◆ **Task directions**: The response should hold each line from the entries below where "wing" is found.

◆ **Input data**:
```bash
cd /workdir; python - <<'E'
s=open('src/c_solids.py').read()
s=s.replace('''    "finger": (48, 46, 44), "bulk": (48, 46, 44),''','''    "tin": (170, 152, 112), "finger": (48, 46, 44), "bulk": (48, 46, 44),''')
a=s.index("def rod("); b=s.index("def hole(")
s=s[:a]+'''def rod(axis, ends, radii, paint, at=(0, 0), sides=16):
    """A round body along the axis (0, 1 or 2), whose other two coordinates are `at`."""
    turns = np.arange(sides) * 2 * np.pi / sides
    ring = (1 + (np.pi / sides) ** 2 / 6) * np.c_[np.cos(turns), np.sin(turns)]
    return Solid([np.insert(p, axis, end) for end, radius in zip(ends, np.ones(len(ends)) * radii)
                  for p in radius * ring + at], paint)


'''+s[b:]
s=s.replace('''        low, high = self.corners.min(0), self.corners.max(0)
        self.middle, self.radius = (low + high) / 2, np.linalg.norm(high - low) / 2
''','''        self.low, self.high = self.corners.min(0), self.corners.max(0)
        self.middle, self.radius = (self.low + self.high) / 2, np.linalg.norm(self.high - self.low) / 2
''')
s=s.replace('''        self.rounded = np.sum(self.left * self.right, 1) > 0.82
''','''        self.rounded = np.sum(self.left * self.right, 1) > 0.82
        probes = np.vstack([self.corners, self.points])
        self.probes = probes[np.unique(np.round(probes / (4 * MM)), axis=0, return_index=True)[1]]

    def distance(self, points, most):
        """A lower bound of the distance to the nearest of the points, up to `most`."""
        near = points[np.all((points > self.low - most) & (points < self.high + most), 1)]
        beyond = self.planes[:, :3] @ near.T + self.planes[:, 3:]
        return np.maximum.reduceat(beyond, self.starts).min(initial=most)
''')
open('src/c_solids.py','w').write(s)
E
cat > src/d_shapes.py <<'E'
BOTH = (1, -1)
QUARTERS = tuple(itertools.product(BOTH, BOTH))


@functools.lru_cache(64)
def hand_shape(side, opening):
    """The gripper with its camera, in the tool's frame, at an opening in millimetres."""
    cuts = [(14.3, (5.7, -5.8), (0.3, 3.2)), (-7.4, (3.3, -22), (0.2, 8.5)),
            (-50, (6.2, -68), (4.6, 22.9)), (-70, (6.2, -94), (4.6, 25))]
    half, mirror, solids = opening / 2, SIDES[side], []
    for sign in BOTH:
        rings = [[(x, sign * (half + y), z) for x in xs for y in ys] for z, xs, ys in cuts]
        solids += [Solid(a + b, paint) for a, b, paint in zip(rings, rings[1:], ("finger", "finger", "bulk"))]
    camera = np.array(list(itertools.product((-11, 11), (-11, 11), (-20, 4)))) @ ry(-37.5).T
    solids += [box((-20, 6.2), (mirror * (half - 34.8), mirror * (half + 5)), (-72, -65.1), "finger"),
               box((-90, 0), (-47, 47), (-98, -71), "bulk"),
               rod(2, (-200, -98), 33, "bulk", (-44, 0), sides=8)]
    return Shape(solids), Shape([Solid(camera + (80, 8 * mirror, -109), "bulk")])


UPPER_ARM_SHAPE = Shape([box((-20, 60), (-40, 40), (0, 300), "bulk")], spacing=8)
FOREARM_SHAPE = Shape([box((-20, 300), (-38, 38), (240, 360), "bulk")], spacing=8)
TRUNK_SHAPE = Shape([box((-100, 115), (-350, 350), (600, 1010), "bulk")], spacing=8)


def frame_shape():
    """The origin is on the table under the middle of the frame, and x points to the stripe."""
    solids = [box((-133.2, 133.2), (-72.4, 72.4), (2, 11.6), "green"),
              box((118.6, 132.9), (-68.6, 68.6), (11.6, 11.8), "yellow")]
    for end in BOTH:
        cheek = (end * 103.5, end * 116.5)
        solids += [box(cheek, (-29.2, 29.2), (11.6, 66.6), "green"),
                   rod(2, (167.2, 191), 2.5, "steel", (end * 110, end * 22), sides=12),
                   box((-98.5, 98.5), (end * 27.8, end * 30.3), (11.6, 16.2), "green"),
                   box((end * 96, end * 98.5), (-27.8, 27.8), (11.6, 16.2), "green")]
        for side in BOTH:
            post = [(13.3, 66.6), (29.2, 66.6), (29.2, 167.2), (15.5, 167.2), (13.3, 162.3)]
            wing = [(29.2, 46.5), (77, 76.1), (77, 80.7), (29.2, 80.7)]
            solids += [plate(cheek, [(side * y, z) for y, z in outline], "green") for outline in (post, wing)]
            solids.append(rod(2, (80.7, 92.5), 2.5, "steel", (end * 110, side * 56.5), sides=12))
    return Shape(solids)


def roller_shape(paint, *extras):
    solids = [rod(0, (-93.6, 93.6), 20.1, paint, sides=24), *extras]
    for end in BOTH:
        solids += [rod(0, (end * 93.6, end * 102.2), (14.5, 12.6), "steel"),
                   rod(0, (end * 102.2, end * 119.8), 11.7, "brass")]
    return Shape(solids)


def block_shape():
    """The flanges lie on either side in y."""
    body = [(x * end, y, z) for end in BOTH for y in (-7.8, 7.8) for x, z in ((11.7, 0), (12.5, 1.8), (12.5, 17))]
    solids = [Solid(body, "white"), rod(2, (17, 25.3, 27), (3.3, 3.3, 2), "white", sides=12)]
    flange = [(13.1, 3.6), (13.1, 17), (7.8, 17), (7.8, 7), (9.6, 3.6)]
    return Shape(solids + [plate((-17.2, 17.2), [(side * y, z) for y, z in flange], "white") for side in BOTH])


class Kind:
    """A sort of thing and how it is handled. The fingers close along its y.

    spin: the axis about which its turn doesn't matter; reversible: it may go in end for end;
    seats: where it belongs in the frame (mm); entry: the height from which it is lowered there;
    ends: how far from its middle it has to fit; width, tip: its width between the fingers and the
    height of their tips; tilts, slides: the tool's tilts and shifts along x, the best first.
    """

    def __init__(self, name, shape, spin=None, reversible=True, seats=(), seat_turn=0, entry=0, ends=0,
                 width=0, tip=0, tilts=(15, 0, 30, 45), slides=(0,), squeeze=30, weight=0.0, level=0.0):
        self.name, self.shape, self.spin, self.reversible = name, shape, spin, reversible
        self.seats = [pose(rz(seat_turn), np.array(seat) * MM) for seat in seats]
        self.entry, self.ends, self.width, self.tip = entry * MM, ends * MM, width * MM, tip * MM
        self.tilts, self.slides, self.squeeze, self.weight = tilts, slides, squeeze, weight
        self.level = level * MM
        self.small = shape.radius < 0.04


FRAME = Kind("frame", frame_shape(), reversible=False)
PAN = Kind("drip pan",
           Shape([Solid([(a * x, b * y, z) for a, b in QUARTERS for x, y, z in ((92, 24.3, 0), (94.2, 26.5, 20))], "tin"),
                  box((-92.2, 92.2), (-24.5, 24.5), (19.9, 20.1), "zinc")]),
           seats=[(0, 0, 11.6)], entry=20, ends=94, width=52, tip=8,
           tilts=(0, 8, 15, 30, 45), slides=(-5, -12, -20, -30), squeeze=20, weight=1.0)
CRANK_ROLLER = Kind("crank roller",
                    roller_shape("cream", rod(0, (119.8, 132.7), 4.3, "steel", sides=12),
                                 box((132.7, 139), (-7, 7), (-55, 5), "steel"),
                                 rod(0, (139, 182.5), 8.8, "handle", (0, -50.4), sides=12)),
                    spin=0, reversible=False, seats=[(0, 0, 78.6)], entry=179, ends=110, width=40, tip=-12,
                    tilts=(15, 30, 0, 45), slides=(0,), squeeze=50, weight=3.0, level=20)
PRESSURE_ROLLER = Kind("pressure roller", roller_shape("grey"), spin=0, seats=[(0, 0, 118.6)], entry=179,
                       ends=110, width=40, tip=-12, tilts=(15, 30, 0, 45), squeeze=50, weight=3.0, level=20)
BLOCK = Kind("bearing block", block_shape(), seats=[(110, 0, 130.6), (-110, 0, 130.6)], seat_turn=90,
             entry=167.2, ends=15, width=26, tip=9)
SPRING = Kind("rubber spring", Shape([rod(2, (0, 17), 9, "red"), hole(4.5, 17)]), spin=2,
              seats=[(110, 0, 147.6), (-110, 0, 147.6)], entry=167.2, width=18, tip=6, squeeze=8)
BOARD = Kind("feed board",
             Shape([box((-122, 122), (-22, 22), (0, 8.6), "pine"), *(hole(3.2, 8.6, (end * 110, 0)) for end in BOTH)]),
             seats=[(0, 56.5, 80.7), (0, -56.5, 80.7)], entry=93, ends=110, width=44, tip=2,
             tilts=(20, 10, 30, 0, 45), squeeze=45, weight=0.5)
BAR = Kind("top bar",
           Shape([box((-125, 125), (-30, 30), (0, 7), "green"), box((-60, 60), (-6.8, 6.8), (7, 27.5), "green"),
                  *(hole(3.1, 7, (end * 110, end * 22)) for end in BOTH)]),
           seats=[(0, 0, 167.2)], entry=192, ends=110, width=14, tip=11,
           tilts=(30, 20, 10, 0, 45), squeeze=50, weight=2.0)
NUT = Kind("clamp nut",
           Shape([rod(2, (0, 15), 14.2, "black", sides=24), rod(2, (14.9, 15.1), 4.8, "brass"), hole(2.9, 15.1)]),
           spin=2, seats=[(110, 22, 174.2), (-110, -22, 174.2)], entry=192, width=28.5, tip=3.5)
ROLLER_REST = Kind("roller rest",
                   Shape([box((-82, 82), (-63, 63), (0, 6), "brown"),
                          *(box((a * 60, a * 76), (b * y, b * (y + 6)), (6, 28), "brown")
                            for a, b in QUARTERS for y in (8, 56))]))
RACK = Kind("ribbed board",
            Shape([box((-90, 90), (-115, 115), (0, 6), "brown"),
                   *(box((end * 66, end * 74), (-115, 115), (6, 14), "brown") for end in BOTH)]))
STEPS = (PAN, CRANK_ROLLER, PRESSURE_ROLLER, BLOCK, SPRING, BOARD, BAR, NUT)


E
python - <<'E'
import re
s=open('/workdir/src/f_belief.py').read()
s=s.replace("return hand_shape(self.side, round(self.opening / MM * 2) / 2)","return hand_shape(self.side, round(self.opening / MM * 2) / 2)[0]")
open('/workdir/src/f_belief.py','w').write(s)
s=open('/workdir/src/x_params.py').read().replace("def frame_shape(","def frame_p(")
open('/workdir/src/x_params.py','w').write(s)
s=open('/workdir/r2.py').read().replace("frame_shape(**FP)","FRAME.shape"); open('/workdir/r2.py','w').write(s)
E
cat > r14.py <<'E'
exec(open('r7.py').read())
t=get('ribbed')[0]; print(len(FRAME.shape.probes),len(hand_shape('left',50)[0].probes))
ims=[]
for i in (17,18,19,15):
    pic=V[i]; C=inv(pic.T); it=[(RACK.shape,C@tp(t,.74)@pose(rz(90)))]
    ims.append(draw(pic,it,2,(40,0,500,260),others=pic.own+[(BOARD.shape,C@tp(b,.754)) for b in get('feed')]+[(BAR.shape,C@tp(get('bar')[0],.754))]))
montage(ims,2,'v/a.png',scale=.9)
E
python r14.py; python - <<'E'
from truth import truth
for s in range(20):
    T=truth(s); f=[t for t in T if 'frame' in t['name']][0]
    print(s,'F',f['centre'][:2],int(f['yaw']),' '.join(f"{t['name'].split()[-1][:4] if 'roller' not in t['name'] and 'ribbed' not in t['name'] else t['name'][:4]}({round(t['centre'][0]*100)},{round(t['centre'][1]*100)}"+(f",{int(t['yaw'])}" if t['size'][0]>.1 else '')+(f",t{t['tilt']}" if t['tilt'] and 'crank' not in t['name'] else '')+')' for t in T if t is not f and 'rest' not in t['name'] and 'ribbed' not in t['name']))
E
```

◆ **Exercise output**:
            wing = [(29.2, 46.5), (77, 76.1), (77, 80.7), (29.2, 80.7)]
            solids += [plate(cheek, [(side * y, z) for y, z in outline], "green") for outline in (post, wing)]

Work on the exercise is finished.